Media: Everything You Read In That Mother Jones Article Is Wrong
Much of the praise is deserved. The piece (written by Kristina Rizga) is vivid and well written, compelling and challenging. But I'm not sure it's really all that convincing, or fair. It makes some errors of fact surrounding the operation of the NCLB and SIG programs that I have come to find infuriatingly common.
The feature denounces over-reliance on stereotypes of struggling schools and the use narrow slices of data, but then does a poor job (in my opinion) moving past stereotypes of federal policymaking and avoiding false connections.
The suggestion is that there are lots of low-performing schools like Mission High, in terms of either diversity, progress, or other measures like college acceptance rates. But there's really no evidence of this. There may be handfuls of schools like Mission HS, but not enough to make them representative of low performing schools over all. A more typical low-performing school wouldn't have let Rizga in to report on it.

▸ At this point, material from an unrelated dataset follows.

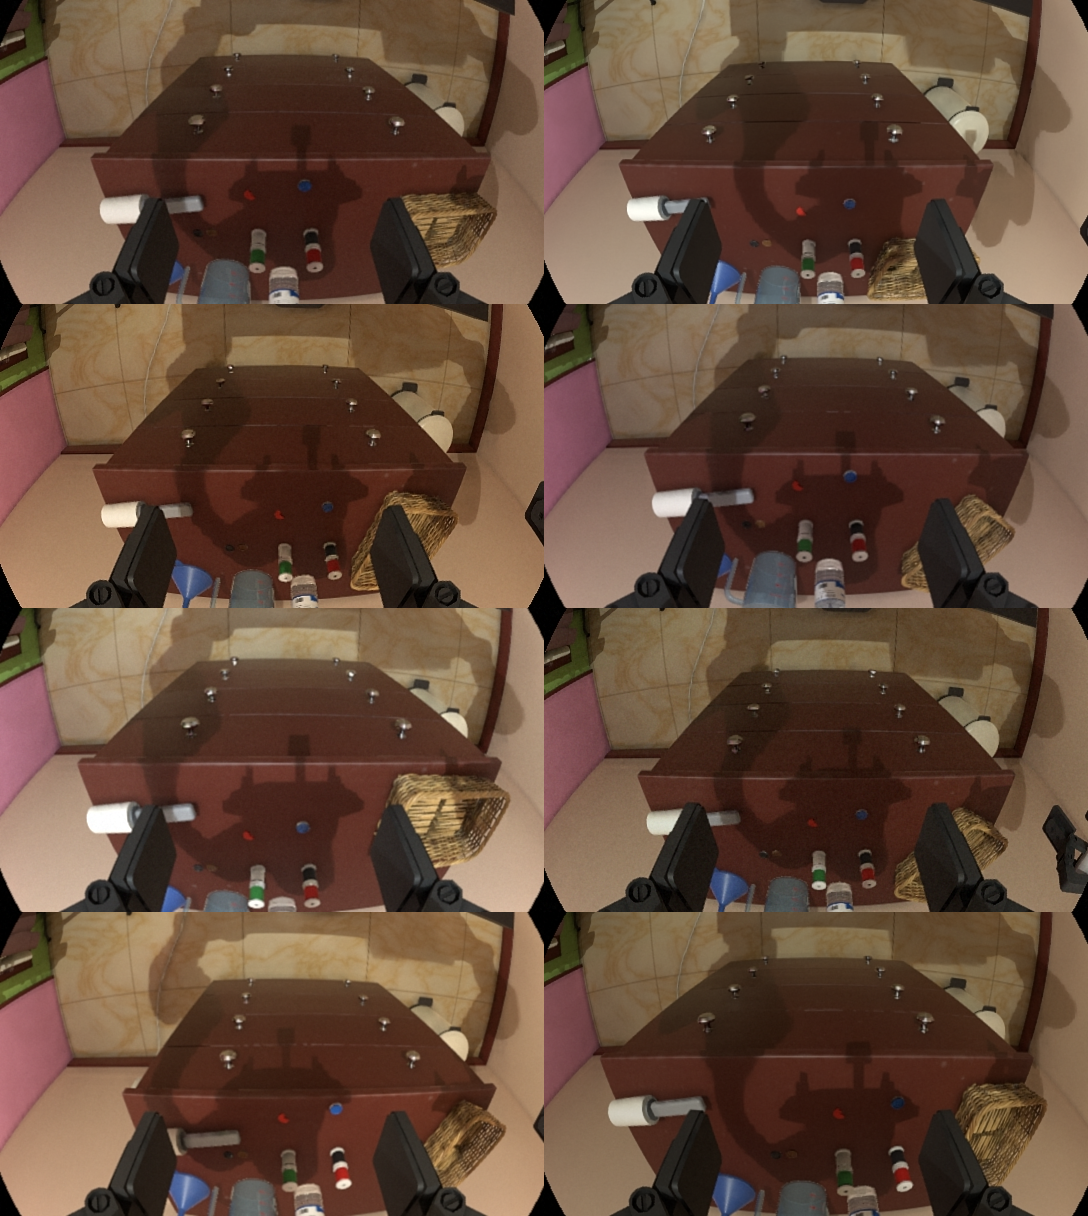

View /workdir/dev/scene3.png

The article is equally misleading when it comes to descriptions of the laws that govern schools. According to the piece, failure to perform on state tests results in "stiff penalities" for schools like the one being profiled here. But this is just nonsense. The principal at Mission High stays on the job - he's a relatively recent arrival. His school gets a windfall of cash. The protagonist -- an immigrant student named Maria -- is dismayed that her standardized test scores are so much lower than her classroom performance but otherwise unimpeded in her academic progress.
So again, much to admire by way of reporting and writing, but not so much when it comes to representing struggling schools or federal law fairly or carefully.